Basics of regular expressions

Next, we extract the File and the Speaker and combine Text, File, and Speaker in a table.

We use this to show the power of regular expressions (to learn more about regular expression, have a look at this very recommendable tutorial). Regular expressions are symbols or sequences of symbols that stand for

  • symbols or patterns (e.g. [a-z] stands for any lowercase character)
  • the frequency of symbols or patterns (e.g. {1,3} stands for between 1 and 3)
  • classes of symbols (e.g. [:punct:] stands for any punctuation symbol)
  • structural properties (e.g. [^[:blank:]] stands for any non-space character, \t stands for tab-stop and \n stands for a line break)

We can not go into any detail here and only touch upon the power of regular expressions.

The symbol . is one of the most powerful and most universal regular expressions as it represents (literally) any symbol or character and it thus stands for a pattern.
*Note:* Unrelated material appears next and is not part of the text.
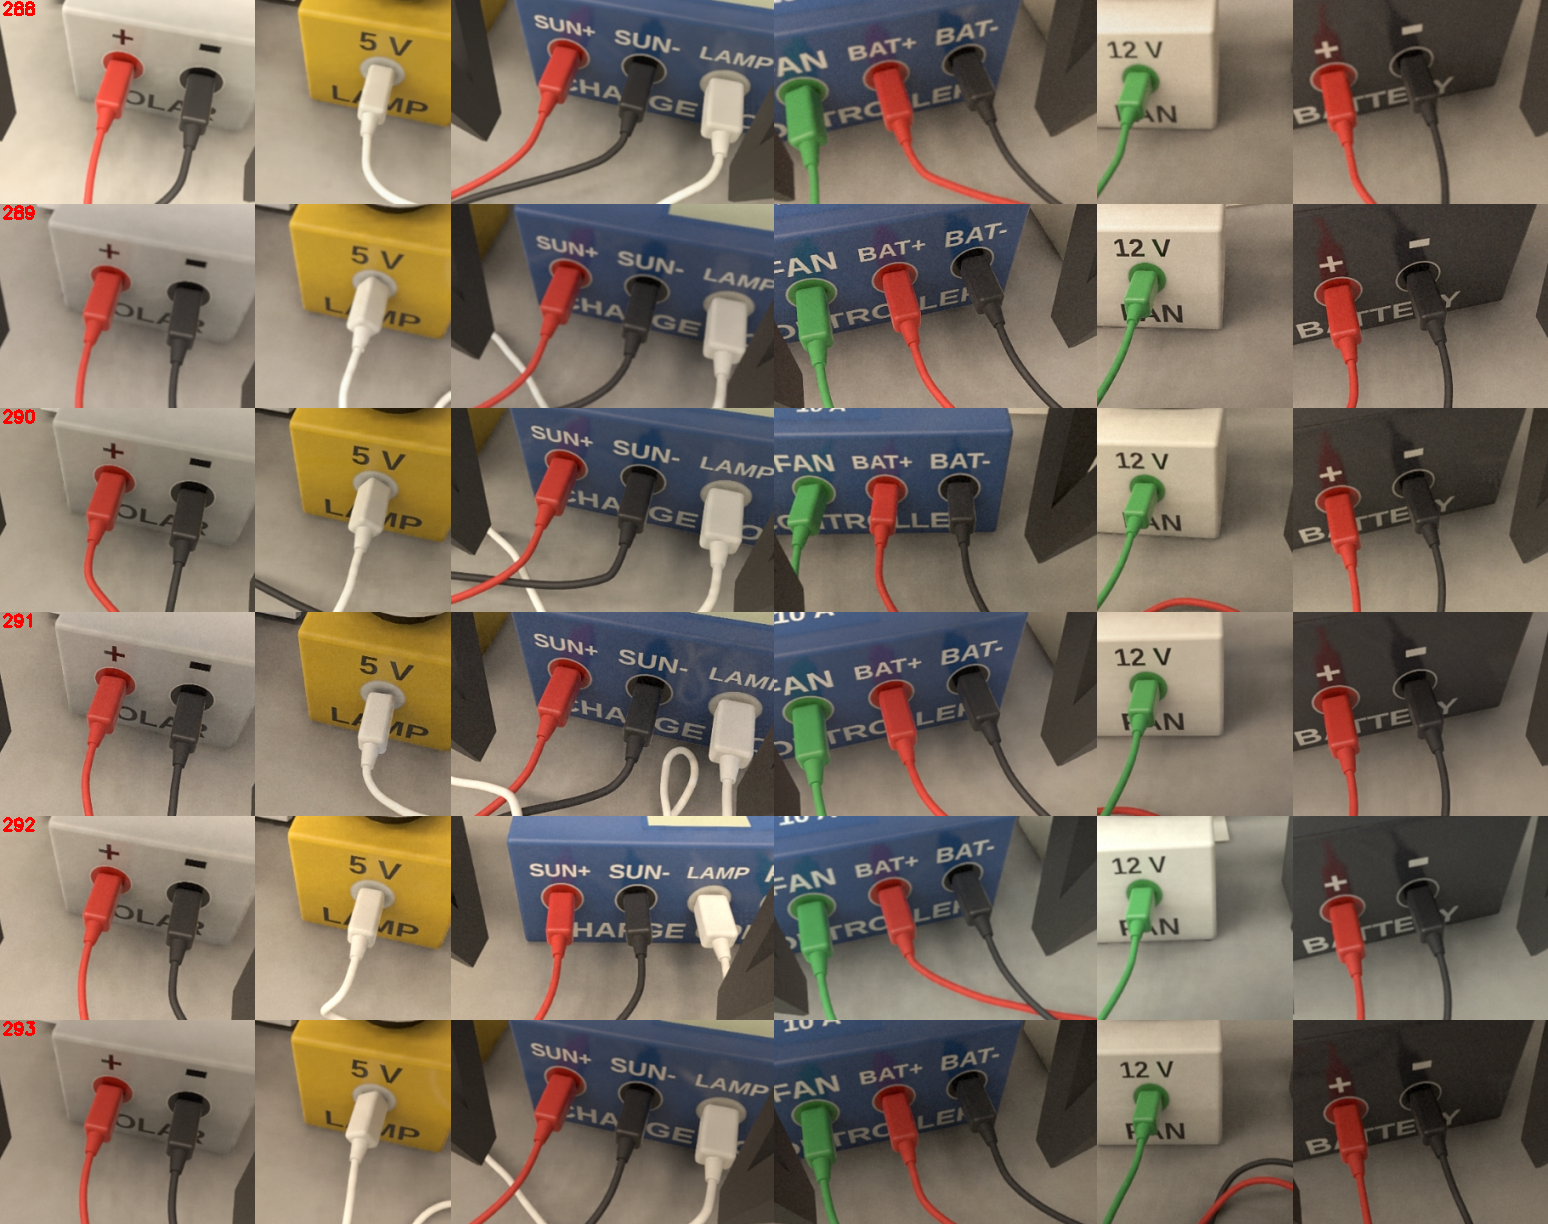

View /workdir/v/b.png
The * is a regular expression that refers to the frequency of a pattern and it stands for 0 to an infinite number of instances. Thus, .* stands for 0 to an infinite number of any character. You can find an overview of the regular expressions that you can use in R here.

Also, if you put patterns in round brackets, R will remember the sequence within brackets and you can paste it back into a string from memory when you replace something.

When referring to symbols that are used a regular expressions such as \ or \$, you need to inform R that you actually mean the real symbol and not the regular expression and you do that by typing two \\ before the sequence in question. Have a look at the example below and try to see what the regular expressions (.*(S1A-[0-9]{3,3}).*, \n, and .*\\$([A-Z]{1,2}\\?{0,1})>.*) stand for.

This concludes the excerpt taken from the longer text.